J.R. Gladden suspended by FINRA.

In September, 2016, the Financial Industry Regulatory Authority (“FINRA”) announced that J.R. Gladden of La Mesa, CA a registered representative formerly with Securities Equity Group of El Cajon, CA submitted an acceptance, waiver and consent letter whereby he was suspended from association with any FINRA in any capacity for twelve months. The FINRA complaint alleged that J.R. Gladden participated in private securities transactions concerning sales of Church Fund, LLC and the Church Development Fund without receiving written approval from Securities Equity Group.  Gladden raised over two million dollars for the Church Fund and the Church Development Fund without notifying his firm, or allowing the firm to approve or investigate the circumstances surrounding the outside business activity.
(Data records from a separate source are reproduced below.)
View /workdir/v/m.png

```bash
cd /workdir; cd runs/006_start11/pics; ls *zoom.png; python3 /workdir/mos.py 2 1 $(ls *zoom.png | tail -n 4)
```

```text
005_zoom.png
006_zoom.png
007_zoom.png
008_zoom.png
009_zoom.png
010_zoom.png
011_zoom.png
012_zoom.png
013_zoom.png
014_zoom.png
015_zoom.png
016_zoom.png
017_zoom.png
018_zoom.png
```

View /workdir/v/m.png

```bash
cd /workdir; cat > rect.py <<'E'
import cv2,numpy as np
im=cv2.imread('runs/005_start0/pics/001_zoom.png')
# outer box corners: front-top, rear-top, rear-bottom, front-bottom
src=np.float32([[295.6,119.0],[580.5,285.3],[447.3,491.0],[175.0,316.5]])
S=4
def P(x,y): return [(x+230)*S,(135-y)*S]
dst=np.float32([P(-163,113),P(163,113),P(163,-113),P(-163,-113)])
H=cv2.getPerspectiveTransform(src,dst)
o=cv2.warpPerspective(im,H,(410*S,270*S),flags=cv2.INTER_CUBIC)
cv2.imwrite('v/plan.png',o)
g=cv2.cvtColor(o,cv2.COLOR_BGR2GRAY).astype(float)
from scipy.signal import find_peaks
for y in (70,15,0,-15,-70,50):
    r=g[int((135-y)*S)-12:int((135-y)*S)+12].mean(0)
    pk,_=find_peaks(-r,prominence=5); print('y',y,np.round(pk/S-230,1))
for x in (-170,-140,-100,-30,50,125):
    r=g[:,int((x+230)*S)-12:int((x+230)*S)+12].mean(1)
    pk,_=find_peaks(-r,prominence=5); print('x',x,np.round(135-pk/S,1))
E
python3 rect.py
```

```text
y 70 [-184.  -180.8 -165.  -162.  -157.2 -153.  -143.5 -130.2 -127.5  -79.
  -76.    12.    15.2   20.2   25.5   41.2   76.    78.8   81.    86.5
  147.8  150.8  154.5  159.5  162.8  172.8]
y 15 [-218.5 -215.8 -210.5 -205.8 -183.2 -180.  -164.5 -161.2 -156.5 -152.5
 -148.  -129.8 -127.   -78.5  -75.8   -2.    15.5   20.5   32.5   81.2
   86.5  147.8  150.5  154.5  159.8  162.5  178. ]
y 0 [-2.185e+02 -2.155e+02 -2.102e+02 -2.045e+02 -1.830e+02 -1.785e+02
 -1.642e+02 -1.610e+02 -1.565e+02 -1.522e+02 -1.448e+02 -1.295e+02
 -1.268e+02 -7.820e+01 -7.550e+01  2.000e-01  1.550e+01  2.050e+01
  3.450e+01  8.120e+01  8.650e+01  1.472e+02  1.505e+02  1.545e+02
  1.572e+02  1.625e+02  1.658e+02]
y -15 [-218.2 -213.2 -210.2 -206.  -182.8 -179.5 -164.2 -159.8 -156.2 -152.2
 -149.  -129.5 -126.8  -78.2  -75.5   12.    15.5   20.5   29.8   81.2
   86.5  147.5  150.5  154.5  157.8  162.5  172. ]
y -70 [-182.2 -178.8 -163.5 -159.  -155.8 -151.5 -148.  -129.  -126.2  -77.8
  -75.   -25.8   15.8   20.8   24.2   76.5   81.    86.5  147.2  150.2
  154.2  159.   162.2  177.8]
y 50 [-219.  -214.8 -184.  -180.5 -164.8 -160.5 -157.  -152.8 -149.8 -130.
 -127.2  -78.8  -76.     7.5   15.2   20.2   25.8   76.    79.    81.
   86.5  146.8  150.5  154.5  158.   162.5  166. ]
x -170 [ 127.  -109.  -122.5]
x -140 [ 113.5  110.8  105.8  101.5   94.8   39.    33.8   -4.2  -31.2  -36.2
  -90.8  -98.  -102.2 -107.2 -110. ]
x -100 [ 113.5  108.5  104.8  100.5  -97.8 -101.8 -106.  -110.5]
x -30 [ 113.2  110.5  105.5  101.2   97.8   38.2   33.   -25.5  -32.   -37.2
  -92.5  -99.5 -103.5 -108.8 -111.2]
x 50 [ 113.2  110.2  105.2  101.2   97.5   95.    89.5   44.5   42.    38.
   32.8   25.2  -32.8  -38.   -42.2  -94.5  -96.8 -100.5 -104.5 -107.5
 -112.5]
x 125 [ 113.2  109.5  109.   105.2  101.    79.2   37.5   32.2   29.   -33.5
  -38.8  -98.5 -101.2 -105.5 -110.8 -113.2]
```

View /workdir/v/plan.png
In addition, Gladden represented to Securities Equity Group that he was not engaged in any capital raising activities outside the firm.

Registration and disciplinary history

In order to lawfully sell investments to the public,  a registered rep must either be registered or exempt from registration.  J.R. Gladden was registered with Securities Equity Group from 2002- March, 2016.

According to FINRA’s CRD disclosure report, J.R. Gladden has been the subject of two customer complaints and three regulatory investigations.

 The Law Office of David Liebrader practices exclusively in the field of investment loss recovery.  For the past 23 years, we have dedicated our law practice to assisting investors who have been victims of investment fraud via fraudulent and unsuitable investment transactions.  During that time we have recovered money for over one thousand individuals, pension plans, trusts and companies.  The recoveries we have obtained via judgments, awards and settlements on behalf of our clients exceed $40,000,000.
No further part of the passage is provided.